Head-to-head games are just starting to make their presence felt in the $600 million computer software market. In 1994’s fourth quarter alone, games and entertainment software had sales of $39 million, more than any other category. Historically, trends in games have spread through the rest of the software industry. This could mean interactive components could find their way into other home and business programs, such as banking.

“The reality is that games have been driving the industry for some time,” says Ann Stephens, president of PC Data, which tracks software sales. “If we were only interested in spreadsheets and work, there would be no reason to replace our 286 computers with these hot machines today.”

Playing computer games against others via modem is nothing new; people have been doing it since the early 1970s, when all the computer could manage was text. Today, games have seized upon the speed, storage and graphics potential of computers.

Flight simulators, which were among the first to offer multiplayer modes, are so advanced that the shading on the airplane changes with the movement of the plane in relation to the sun and clouds.

“Players want games so close to reality that they can suspend their disbelief,” Kunkel says. “That’s the measure of a great game.”

Players using Doom, and the sequel Doom II, arm themselves with guns, missile launchers, plasma guns and even chain saws. In single-player mode, they fight to escape demons, possessed souls and other villains.

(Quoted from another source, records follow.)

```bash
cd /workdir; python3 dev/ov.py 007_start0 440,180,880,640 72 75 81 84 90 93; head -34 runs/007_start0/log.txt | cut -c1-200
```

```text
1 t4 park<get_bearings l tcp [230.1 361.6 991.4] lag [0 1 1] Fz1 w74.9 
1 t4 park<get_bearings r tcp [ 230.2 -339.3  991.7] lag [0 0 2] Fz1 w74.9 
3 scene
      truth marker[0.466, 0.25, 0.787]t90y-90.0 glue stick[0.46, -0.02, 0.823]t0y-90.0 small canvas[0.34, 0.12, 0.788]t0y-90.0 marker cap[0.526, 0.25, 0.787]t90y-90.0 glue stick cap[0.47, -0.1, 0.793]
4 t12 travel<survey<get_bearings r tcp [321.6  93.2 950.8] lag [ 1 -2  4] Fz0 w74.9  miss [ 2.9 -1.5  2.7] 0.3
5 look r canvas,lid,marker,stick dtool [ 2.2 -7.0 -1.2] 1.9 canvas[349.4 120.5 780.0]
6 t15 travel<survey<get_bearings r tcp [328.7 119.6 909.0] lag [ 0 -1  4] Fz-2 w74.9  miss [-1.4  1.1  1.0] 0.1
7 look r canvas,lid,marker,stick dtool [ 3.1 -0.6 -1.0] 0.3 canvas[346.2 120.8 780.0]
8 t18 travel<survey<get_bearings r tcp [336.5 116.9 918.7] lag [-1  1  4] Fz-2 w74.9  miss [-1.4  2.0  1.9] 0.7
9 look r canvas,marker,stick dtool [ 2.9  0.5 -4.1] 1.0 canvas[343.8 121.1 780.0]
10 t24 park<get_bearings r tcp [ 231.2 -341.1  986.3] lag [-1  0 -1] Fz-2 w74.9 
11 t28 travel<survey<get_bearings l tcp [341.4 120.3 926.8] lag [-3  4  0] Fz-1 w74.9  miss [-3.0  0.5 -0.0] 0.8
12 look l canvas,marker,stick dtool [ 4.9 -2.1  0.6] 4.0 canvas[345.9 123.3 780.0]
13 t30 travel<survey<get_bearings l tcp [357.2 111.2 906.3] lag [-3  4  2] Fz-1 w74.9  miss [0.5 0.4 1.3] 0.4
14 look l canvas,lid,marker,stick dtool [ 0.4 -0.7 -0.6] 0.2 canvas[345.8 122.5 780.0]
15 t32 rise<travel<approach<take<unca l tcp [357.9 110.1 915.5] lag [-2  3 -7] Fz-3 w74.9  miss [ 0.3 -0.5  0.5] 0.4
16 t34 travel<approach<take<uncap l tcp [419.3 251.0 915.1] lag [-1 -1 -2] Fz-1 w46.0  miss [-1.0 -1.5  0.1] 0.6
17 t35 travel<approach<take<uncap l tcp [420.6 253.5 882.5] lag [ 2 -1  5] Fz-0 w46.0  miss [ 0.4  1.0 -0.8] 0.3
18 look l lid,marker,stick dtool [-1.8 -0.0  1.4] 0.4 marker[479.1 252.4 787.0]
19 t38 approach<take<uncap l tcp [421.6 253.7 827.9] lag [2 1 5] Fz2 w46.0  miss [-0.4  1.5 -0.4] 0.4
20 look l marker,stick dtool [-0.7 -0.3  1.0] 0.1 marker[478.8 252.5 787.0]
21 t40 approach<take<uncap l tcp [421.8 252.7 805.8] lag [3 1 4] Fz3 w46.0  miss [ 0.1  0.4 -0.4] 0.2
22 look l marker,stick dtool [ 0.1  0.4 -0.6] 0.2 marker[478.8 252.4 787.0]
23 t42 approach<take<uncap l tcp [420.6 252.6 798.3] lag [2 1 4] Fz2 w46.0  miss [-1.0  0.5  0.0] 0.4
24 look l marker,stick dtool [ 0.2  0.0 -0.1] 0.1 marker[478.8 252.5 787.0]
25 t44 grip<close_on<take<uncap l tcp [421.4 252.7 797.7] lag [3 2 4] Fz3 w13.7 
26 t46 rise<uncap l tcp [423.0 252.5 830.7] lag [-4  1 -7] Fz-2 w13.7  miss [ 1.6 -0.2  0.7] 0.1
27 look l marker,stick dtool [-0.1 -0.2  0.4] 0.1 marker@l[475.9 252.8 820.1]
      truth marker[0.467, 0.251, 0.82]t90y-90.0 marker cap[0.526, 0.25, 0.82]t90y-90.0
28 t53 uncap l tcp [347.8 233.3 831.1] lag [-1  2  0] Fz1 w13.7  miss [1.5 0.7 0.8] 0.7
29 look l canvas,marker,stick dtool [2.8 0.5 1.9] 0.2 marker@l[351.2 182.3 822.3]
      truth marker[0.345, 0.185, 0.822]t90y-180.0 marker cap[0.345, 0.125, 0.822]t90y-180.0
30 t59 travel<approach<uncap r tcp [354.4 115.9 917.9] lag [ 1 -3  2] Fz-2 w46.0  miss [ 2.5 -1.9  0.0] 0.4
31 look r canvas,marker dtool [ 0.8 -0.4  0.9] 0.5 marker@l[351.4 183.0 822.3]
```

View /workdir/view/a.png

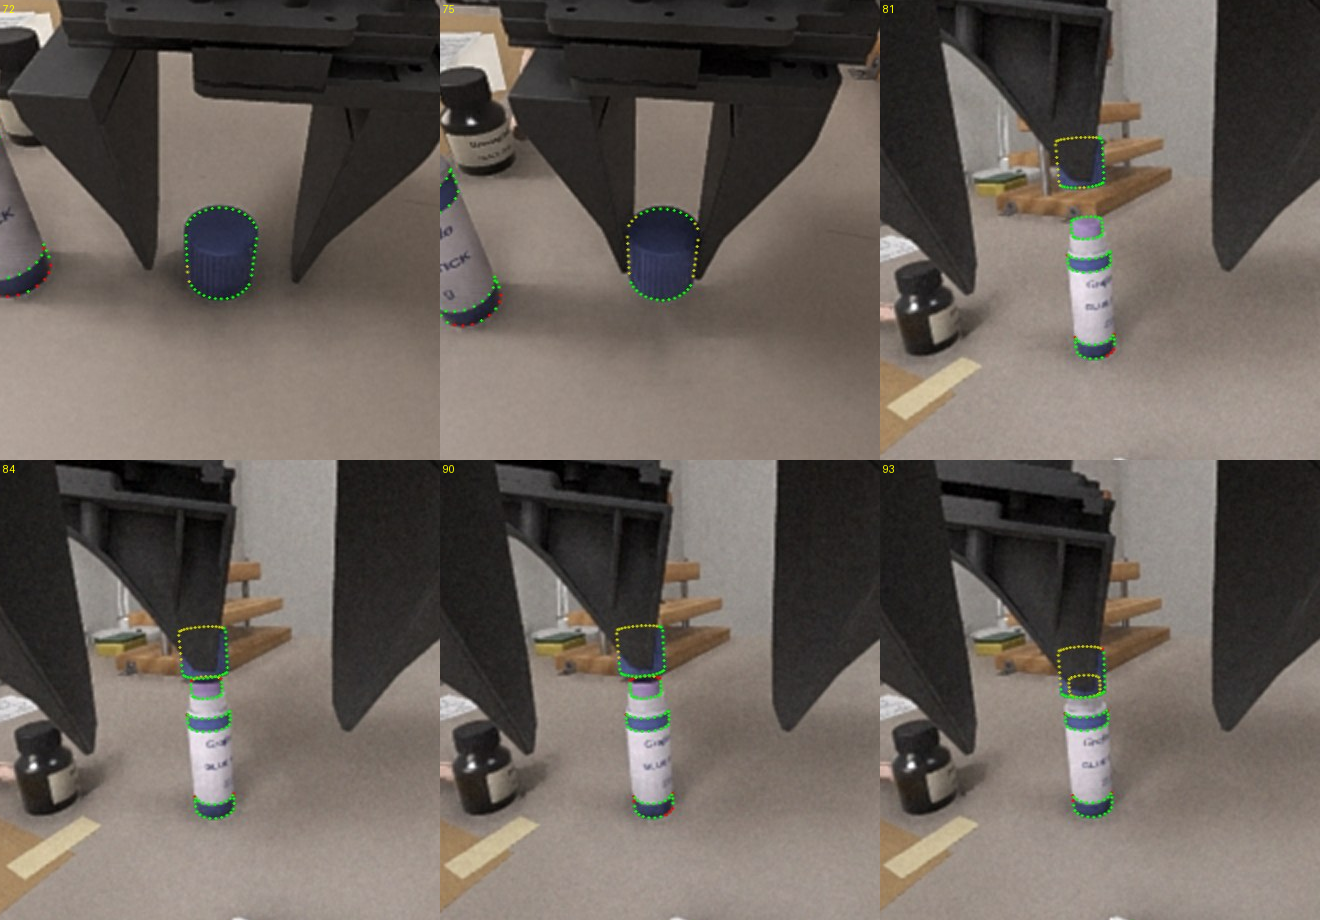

But when players link computers by modem, they can team up against the monsters or take aim at each other in “death matches.” On networked computers, such as those in offices, as many as four players can battle at once.

The battles are so popular that Doom II is now the top-selling game. And nearly a dozen companies have announced similar games with competition modes. But players aren’t waiting for promoters to set up games. On-line services and Internet’s Usenet newsgroups have thousands of messages from people looking for opponents.

The on-line services want to play a much larger role. As long as people are logging on, why not get them to play a game or two?

“We offer games, lots of games,” says Dean DeBiase of the ImagiNation Network. “But more important, we offer social interaction.”